The game adapts to the style of the individual player. My flatmate liked to sheepishly camp out with long range rifles (where's the fun in that?!) and dress his Will Smith lookin' character like a gay fetishist. Whereas I dressed my Hispanic punk lesbian in evening gowns and went to town with mêlée weapons and spiked knuckles. We both ended up at the end of the game at roughly the same time. Didn't matter that he took great pains to avoid radiation and conserve his mines and I charged in fists flailing, it all ends the same way. The ending is the equivalent of spending 7 years in medical school and getting hit by a bus while walking to graduation. You'll be up at the pearly gates complaining to St. Perlman: "C'mon! I was just getting started!" You could, if it have dawned on the programmers during production, send your Super Mutant pal in your stead. Y'know, because he is impervious to radiation.
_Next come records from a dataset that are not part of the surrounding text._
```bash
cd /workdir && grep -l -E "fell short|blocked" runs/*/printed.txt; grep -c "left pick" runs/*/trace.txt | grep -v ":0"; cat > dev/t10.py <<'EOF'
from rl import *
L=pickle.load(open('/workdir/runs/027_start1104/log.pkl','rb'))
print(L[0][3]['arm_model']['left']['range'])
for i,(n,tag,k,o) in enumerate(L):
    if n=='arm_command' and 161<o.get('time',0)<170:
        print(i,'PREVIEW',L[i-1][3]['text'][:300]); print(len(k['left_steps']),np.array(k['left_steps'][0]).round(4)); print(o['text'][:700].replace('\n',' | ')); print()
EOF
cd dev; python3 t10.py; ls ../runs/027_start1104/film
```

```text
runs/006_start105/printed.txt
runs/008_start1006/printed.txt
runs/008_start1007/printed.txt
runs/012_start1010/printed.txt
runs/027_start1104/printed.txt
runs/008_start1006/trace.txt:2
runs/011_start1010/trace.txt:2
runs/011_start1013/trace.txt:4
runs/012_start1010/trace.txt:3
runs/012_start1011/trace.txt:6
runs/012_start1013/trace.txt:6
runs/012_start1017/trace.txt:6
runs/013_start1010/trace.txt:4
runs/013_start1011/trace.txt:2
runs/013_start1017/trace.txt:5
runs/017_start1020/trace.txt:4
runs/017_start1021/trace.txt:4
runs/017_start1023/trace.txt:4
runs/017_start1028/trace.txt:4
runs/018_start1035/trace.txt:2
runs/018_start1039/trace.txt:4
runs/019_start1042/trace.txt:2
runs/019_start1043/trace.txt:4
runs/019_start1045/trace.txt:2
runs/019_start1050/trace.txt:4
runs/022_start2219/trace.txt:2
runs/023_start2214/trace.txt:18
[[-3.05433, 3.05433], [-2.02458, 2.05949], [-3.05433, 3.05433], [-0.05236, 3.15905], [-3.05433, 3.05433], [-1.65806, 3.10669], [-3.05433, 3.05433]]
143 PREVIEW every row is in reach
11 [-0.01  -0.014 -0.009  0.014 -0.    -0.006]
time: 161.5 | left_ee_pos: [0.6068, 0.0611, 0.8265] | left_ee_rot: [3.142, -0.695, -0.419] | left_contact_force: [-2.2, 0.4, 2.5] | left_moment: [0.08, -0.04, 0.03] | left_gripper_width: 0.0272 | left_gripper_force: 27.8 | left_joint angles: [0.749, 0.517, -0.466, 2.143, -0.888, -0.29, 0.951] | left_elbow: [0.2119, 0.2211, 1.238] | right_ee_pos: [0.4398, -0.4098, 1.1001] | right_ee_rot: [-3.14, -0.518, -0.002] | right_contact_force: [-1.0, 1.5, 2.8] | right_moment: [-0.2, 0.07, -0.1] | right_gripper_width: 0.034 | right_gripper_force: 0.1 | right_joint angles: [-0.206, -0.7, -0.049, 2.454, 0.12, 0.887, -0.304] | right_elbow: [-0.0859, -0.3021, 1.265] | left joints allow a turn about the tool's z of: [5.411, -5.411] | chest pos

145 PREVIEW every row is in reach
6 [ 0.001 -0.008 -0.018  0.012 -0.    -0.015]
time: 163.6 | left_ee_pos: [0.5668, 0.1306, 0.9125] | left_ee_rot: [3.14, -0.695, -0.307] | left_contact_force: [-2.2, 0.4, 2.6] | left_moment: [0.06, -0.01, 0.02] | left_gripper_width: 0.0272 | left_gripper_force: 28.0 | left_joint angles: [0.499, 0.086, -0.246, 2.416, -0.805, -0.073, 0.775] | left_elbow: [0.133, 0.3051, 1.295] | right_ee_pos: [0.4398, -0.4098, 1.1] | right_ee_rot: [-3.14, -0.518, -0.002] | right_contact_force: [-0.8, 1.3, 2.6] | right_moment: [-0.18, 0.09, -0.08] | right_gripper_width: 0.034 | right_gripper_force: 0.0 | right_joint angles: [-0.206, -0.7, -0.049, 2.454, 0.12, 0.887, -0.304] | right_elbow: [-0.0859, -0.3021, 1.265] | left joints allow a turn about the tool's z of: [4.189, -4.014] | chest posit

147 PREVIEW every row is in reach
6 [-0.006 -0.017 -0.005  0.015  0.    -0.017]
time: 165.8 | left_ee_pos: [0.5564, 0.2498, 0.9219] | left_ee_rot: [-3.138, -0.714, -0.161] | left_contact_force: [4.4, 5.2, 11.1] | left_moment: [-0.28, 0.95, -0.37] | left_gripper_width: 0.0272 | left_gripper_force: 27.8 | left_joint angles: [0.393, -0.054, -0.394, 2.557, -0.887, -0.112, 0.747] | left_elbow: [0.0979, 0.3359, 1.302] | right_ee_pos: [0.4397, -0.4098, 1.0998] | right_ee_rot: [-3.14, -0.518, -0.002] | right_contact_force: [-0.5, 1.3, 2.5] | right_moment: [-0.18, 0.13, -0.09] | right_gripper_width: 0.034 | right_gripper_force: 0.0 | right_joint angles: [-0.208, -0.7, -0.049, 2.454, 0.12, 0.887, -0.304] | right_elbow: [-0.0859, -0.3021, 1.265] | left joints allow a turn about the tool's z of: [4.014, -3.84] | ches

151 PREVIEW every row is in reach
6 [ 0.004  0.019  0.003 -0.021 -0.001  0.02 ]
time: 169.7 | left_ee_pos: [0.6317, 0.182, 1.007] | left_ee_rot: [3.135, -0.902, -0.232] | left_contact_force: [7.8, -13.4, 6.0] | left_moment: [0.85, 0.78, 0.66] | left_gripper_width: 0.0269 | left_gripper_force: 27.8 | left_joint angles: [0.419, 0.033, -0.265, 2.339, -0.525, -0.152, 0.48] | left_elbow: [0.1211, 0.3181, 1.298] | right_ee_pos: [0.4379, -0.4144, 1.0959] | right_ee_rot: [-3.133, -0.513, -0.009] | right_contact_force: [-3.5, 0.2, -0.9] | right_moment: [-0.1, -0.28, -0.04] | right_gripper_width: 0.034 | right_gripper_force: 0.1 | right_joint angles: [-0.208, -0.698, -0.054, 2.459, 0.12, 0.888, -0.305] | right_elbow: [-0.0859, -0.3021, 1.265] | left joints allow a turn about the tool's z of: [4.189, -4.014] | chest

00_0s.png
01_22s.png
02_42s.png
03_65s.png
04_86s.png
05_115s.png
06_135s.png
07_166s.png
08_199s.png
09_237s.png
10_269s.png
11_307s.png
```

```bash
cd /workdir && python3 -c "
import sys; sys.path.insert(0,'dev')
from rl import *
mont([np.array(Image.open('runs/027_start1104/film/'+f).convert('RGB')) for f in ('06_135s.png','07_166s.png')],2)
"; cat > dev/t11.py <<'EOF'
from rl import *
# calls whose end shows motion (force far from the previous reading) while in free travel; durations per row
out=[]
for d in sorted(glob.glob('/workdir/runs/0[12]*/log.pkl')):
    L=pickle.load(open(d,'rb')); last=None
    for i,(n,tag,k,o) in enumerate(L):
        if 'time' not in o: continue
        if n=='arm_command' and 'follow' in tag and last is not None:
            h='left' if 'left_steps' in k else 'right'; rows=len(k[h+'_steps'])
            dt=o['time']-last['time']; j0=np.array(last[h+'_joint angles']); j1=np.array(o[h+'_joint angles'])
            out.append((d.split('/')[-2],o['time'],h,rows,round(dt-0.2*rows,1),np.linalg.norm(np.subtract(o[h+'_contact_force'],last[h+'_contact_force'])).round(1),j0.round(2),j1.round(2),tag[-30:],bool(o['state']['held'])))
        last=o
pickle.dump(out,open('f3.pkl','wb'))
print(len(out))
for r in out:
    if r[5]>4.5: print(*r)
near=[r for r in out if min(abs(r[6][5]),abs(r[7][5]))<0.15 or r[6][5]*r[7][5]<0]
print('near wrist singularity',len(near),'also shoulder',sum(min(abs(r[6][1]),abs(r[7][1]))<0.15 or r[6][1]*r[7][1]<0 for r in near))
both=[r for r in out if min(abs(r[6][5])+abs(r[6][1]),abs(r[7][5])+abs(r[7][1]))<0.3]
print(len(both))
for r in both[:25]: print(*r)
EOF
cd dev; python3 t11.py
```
But I guess it was late on a Friday afternoon when that scenario occurred to them... and he followed me into the chamber anyway *facepalm*
Other little things like predicting President Alex DeLarge was a HAL as soon as I first heard Enclave radio, and the game making every effort to dangle forbidden fruit in front of you and punishing you with that music sting when you take a bite, hinder what was otherwise a brilliant game. It just has no replay value. And seeing Moira goulified on a second play through made me so depressed I shot her in the back and stopped playing all together.